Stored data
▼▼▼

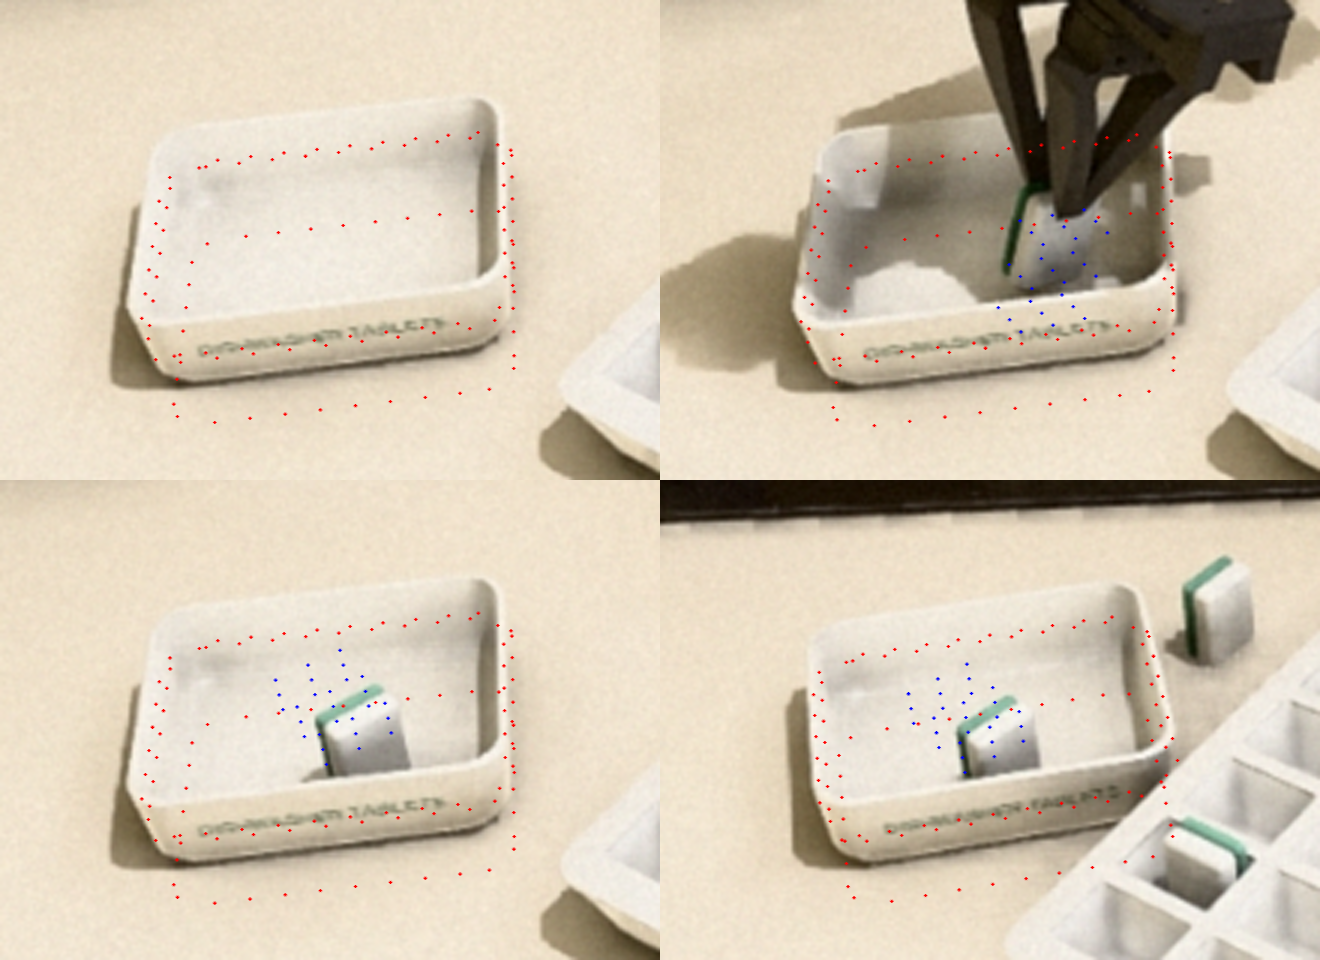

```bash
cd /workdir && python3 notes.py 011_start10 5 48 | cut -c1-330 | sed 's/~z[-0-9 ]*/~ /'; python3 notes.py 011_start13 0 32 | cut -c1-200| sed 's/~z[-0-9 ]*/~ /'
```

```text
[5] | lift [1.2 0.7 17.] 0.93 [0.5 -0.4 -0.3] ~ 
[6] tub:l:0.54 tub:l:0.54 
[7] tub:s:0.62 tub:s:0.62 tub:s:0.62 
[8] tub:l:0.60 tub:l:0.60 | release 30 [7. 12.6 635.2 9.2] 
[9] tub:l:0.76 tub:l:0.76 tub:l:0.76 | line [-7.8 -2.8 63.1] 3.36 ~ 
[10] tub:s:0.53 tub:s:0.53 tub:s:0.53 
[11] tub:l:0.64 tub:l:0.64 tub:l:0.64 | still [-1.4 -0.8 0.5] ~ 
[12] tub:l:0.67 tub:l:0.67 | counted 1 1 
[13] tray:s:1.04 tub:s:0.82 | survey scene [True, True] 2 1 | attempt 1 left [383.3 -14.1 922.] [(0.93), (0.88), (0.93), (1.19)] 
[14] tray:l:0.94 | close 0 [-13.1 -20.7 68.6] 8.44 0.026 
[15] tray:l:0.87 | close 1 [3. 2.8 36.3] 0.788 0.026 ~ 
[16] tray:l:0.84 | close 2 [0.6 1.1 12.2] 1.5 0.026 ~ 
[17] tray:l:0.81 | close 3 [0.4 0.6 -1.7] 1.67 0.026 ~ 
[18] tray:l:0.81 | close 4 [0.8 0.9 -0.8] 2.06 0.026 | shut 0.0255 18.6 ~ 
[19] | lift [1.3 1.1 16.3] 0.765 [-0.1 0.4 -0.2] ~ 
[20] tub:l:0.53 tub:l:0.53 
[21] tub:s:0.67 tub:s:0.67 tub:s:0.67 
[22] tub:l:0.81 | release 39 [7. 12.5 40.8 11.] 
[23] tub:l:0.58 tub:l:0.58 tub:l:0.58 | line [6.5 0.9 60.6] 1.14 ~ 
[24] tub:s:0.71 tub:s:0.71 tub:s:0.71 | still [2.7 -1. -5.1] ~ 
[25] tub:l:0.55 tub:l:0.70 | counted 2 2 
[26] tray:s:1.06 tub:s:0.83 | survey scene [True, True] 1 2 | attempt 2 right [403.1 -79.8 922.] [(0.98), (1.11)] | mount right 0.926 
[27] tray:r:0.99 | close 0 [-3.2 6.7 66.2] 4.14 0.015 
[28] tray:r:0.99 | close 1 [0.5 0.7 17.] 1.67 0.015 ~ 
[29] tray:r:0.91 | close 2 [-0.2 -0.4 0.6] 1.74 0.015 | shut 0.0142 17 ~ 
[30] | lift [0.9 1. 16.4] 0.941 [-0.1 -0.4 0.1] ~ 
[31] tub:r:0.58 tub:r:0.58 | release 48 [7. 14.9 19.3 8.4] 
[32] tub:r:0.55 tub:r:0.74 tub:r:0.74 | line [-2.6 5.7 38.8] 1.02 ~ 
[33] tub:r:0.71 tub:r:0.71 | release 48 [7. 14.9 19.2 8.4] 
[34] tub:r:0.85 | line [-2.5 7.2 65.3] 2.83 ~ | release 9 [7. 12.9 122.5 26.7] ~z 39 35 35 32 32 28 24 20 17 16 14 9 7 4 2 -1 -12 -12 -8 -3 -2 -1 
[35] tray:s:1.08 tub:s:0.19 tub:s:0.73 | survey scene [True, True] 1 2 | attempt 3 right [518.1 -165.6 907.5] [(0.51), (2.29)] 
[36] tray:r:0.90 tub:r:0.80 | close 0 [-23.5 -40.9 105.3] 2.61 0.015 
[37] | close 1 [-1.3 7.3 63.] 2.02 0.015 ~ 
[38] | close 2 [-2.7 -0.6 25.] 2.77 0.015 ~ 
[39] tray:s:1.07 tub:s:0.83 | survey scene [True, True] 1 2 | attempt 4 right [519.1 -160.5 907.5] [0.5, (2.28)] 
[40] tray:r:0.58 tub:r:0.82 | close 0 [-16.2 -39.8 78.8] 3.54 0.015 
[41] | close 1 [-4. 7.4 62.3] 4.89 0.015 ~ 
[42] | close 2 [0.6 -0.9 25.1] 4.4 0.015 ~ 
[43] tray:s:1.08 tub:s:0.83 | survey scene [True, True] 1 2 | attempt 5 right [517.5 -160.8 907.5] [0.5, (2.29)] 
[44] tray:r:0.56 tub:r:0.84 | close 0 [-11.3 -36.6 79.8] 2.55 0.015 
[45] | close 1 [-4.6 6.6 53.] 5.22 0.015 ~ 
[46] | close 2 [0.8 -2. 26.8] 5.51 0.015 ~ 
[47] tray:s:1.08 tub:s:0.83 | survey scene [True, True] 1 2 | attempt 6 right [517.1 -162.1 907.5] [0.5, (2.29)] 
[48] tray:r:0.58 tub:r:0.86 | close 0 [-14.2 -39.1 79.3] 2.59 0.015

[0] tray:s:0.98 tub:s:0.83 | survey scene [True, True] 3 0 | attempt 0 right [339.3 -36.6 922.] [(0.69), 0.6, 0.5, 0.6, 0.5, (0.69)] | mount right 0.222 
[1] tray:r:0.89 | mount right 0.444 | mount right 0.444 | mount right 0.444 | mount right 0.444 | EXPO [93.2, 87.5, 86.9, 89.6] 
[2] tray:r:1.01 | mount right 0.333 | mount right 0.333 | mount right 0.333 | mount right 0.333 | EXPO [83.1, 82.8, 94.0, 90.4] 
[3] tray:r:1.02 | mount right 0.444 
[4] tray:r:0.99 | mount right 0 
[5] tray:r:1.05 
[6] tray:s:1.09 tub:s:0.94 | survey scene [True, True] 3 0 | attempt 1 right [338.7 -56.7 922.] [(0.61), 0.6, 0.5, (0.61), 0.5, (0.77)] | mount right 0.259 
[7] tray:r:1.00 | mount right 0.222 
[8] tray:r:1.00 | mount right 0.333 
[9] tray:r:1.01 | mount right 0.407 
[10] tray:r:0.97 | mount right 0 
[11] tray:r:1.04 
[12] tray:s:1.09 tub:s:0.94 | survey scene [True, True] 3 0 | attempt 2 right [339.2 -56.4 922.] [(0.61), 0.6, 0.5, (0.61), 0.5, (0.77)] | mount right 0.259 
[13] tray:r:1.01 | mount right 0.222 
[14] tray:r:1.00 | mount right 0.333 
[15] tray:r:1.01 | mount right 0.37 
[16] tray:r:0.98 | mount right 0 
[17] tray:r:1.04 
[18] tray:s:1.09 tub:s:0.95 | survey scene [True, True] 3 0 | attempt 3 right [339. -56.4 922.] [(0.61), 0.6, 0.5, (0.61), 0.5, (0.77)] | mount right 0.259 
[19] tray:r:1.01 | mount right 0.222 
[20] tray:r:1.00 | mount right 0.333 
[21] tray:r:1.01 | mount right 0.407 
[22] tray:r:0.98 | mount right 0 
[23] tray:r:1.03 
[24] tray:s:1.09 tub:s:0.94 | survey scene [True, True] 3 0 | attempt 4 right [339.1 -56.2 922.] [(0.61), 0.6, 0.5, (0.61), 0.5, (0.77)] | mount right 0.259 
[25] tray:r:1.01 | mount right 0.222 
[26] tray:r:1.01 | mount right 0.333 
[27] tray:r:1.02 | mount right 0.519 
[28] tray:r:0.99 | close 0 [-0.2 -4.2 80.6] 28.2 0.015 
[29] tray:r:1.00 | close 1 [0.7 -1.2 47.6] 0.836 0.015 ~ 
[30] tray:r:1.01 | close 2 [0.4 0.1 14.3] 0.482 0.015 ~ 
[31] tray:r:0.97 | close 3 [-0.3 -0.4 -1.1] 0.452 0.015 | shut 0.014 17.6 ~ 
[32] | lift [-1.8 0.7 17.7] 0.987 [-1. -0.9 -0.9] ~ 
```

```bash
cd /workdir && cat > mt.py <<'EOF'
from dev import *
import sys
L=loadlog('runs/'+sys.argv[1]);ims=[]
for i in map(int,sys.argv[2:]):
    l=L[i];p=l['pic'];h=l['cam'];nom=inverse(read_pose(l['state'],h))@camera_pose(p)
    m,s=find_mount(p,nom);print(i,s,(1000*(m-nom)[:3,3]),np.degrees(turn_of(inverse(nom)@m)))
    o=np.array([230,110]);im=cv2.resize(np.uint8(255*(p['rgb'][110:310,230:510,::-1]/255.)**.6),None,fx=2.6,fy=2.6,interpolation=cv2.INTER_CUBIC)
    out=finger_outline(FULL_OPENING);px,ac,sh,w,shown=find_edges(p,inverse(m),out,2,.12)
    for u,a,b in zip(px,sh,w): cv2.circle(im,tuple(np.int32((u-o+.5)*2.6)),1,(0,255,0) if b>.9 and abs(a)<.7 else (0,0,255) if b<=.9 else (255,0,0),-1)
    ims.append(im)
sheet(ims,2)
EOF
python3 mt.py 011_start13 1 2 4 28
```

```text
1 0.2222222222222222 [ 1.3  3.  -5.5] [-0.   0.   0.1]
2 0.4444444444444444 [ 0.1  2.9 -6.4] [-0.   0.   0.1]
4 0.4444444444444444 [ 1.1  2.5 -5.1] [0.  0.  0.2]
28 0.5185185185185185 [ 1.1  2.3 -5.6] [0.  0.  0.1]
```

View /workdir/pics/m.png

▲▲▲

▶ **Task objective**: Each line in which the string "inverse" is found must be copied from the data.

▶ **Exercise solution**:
    l=L[i];p=l['pic'];h=l['cam'];nom=inverse(read_pose(l['state'],h))@camera_pose(p)
    m,s=find_mount(p,nom);print(i,s,(1000*(m-nom)[:3,3]),np.degrees(turn_of(inverse(nom)@m)))
    out=finger_outline(FULL_OPENING);px,ac,sh,w,shown=find_edges(p,inverse(m),out,2,.12)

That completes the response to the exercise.